Since Luc Montagnier’s interview was in French, I asked two separate French speakers, Ramkumar Sambasivan at Indian Institute for Science Education and Research, Tirupati, and Aurelie Jory at the National Centre for Biological Sciences, Bengaluru, to listen to it. Both of them confirmed the following:
* He did not say vaccinated people would die in two years.
* He asserted that variants are a consequence of natural selection due to vaccinations.
* He says that ADE would lead to much stronger infection by variants in vaccinated people.
* He calls massive vaccination a ‘medical mistake’.
Due to his controversial views, Luc Montagnier has little credibility in the community of scientists, even in France. One article says that though he was awarded prizes for his early work, since then “he is lost in the desert”, and has been known to bring up disturbing theories. His colleagues have opposed him and his crazy theories about electromagnetic radiation being able to cure Lyme disease, a bacterial infection spread by tick bites.

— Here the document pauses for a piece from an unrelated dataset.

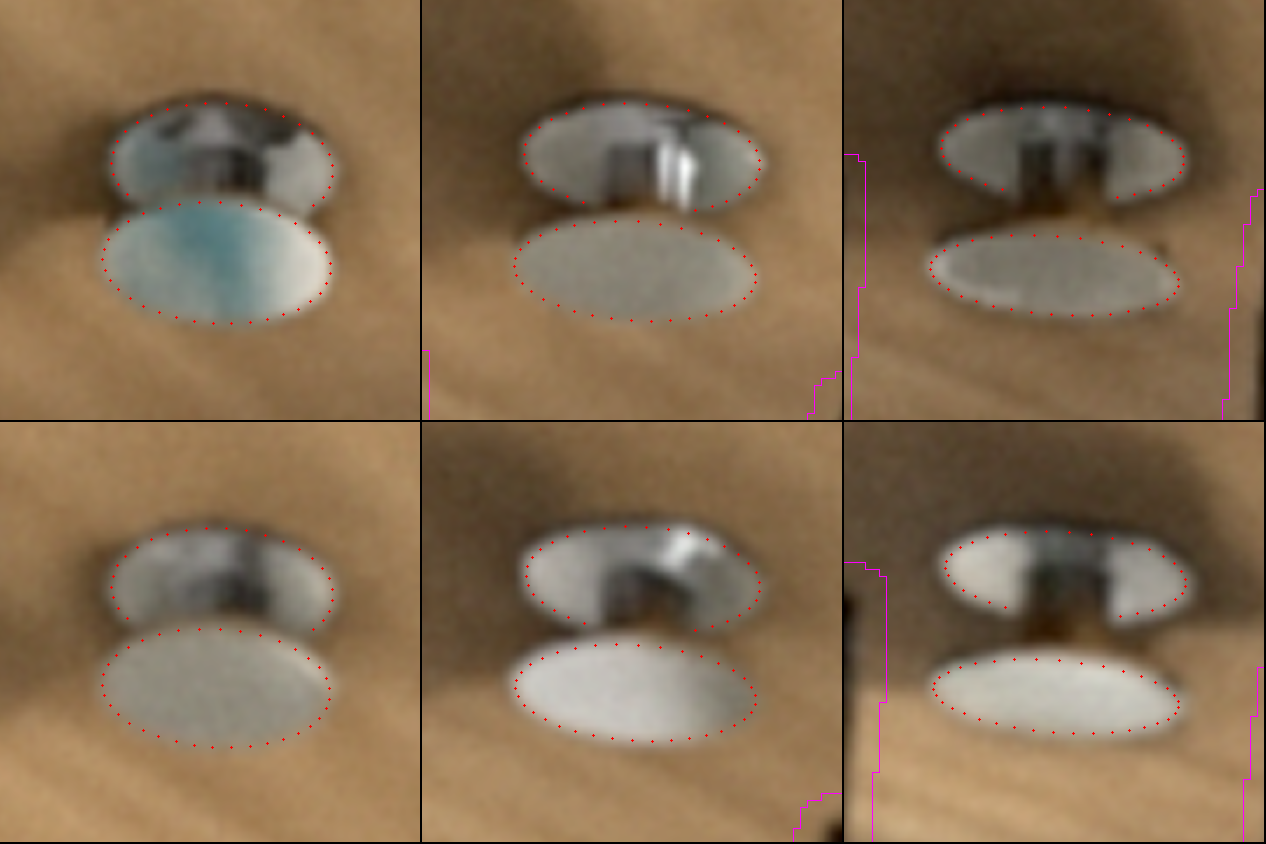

In a Twitter thread, vaccine science expert Prof Gagandeep Kang, of the Christian Medical College, Vellore, has also provided evidence as to why these claims are baseless. The Government of India’s Press Information Bureau fact-checker has also called this a piece of fake news.
To sum up, there is no scientific evidence to support either of the concerns raised by Luc Montagnier.
Instead, this seems to be another disturbing theory propagated by him without any credible scientific evidence. His unscientific views were further amplified by media channels that denounced vaccinations and promoted conspiracy theories.
The fact is that all vaccines, including vaccines against COVID-19, save lives. So it is worth repeating here that everyone everywhere should take COVID-19 vaccines as soon as these are available to them.
Shahid Jameel is a virologist. He is currently director, Trivedi School of Biosciences at Ashoka University.